Ok you dumb bastard ass... Here is five fun tickets courtesy of Ben. Start digging. When you get to six feet quit, and and proceed in reverse from the bottom. This makes about as much sense as your dumb fucking comment above. Personally, I'm praying for the miner trapped over the hill here in Idaho, but I assume you have rolled that one into your feeble calculation. Using the ass cracker's logic I can go outside and put a five dollar butt wipe in my back yard and PoOf... an ounce of silver will appear. Damn it. I just spent ten mintes on my turd phone just to reply to this shit. Worth every second.

Dr. Porkchop's picture

Try not to get too worked up. He's just a troll. He probably doesn't even believe his own bullshit. He's just here to agitate people, as trolls do.

gwar5's picture

Good stuff. I think I grew more hair on my synapses. I'm good holding physical metal. Playing the game is a fun and gets the adrenaline pumping, but not for me anymore. I mostly got out of the market in Nov 2007. Just rode it down with short ETFs.

Much more fun and liberating being out of the banking system and going John Galt, going dark. No thinking about capital gains on transactions.
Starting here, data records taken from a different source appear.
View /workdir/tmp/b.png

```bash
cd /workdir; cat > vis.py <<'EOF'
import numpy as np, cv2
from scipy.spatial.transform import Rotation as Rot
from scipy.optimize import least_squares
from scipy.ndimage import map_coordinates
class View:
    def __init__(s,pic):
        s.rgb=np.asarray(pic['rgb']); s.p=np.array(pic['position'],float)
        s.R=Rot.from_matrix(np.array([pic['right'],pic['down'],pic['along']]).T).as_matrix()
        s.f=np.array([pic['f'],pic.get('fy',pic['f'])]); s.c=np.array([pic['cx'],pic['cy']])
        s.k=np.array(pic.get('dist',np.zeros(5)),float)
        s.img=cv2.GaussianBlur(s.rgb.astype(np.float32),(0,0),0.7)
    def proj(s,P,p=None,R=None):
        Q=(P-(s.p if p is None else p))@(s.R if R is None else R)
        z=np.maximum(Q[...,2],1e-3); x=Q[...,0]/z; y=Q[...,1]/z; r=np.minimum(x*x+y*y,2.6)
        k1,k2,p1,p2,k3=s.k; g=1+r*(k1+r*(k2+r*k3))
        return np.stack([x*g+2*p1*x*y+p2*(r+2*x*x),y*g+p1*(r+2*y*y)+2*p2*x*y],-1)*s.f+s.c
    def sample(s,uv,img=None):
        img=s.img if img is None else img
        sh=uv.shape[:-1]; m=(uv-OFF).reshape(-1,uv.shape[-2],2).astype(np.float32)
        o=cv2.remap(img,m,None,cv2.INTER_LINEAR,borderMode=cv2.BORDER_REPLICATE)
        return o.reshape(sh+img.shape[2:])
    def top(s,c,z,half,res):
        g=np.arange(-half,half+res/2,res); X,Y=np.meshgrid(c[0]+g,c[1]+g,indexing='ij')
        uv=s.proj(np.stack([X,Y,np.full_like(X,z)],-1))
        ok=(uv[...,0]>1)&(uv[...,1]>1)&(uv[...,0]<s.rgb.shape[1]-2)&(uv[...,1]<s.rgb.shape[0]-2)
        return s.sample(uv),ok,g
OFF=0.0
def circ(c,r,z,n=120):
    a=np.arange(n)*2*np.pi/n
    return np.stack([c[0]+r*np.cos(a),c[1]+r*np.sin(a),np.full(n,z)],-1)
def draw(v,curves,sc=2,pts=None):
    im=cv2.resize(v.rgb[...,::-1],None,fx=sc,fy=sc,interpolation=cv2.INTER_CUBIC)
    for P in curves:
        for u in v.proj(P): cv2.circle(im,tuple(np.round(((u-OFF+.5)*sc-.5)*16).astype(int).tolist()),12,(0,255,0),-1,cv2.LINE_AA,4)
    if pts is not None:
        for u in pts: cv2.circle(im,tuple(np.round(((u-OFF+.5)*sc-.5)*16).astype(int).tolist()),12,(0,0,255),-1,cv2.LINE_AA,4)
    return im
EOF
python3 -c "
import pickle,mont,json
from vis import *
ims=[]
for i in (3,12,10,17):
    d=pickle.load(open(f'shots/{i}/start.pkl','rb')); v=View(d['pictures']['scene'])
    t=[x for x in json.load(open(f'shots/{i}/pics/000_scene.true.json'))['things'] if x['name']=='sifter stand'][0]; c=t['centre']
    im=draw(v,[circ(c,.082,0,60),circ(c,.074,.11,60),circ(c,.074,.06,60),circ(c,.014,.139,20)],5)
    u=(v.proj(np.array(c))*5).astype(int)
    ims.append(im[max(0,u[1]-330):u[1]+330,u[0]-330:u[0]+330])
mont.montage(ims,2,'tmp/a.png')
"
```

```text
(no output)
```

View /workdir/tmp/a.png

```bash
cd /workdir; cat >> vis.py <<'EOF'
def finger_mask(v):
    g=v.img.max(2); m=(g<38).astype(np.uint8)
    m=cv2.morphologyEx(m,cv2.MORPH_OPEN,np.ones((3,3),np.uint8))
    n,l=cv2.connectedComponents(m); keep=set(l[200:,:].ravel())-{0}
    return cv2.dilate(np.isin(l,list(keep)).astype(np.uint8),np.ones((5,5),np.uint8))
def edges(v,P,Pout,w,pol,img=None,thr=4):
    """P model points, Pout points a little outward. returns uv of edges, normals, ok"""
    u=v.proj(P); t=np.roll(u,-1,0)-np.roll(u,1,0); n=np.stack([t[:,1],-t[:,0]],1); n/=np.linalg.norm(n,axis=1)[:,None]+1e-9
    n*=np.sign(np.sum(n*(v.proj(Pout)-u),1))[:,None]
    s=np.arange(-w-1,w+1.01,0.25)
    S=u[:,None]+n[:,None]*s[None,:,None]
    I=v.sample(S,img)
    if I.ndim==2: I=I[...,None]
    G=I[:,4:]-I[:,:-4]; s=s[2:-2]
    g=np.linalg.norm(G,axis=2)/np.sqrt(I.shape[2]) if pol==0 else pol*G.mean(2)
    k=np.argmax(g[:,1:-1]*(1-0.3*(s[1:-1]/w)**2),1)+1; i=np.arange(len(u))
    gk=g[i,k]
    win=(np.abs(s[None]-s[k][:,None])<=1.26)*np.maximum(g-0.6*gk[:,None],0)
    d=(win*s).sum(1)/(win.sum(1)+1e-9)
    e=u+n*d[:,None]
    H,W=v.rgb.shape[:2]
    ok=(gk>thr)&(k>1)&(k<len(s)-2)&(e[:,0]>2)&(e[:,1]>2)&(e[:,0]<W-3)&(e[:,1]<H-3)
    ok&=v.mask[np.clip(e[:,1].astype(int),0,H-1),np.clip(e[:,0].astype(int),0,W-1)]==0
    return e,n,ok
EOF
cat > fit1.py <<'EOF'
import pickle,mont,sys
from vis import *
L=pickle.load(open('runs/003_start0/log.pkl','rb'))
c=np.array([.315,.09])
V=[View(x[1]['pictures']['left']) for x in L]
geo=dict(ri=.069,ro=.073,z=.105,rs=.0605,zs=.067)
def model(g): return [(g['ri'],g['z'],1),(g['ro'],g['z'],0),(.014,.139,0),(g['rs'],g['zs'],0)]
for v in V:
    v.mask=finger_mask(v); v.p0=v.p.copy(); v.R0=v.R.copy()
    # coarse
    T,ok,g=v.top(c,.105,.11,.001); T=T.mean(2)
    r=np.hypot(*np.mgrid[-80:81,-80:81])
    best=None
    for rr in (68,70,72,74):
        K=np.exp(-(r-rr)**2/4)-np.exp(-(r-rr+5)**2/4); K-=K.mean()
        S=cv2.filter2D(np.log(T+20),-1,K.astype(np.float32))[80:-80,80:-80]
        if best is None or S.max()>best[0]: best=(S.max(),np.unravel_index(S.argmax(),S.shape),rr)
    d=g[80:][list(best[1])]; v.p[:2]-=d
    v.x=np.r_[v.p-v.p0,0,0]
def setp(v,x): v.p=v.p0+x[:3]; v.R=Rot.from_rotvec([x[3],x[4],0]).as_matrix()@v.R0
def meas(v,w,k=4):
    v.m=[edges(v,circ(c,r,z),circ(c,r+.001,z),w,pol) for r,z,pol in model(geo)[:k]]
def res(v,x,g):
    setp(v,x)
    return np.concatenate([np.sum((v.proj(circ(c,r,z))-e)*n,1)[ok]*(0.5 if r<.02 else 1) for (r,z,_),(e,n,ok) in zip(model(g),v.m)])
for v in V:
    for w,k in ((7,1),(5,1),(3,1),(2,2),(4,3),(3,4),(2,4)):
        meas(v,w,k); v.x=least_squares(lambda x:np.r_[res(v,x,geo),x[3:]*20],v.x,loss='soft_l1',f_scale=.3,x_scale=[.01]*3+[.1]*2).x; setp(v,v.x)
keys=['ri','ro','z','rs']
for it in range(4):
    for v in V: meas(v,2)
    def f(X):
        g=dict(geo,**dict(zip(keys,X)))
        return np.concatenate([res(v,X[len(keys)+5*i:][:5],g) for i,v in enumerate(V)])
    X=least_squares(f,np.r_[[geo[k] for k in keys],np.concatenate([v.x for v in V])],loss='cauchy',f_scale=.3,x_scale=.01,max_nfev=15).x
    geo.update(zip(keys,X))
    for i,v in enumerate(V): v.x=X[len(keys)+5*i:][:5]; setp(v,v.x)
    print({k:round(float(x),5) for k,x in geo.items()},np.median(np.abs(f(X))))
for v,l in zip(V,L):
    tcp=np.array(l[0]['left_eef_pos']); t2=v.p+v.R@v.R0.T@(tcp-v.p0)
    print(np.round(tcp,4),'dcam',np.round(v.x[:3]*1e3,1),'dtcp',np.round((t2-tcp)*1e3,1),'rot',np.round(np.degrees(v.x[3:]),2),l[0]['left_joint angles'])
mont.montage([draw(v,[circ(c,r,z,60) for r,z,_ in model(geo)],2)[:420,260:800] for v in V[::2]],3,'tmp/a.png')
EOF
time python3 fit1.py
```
Just watch PMs and a few other hard assets do well. 

In psychology, this "rate of change of the rate of change," is called stepping on the Happiness Accelerator

Galt out.



slewie the pi-rat's picture

yay for gwar5!!!  yay!  will be self-medicating in yer honor, tonight!

NotApplicable's picture

So, where's the $40 May silver calls example?

Did somebody fat-finger the copypasta?

fmxconnect's picture

part 1 implies if we are near the 40 strike come next Tuesday, watch out.

we'll get more specific on the how in subsequent parts.

slewie the pi-rat's picture

9% correction, we're there!  

i think if the beta gets the delta goin, the gamma and theta will just rock!  

does silver even have a beta?  i'm not sure.  if it doesn't, slewie will give it one.  how about 70?

Cow's picture

Great stuff.  This is easily the best website on the web.  I'm sending them some money.  


Theta_Burn's picture

Suffering the burn as we speak...

Nice piece

Bubbles...bubbles everywhere's picture

Dog gone it...I knew I should have joined a fraternity in college.

bigdumbnugly's picture

yeah, trust me bubbles, that didn't help...

AboutAverage's picture

Here is an option lesson.  Those who know the position balances and control the price - win 90% of time.    Those who have the government in their pocket and know balance positions and control the price - win 100% of the time. 

Life lesson - don't play a rigged game.   If you want to gamble, go to Vegas.  I read somewhere they are closing down online gaming - probably because the payouts are better than the Street.   Got to eliminate that competition!

fmxconnect's picture

This is essentially Part 3. thank you for summing it up so neatly.

Theta_Burn's picture

Don't play a rigged game...amen

The destruction of my trading account this year was epic.


For those options trader out there, if you haven't seen this, its pretty cool http://www.optionpain.com/MaxPain/Max-Pain.php

been there done that's picture

This is REALLY GREAT!!! Thanks. I tried making one of these using a spreadsheet but you had to copy and paste options data. This ROCKS!!!!!!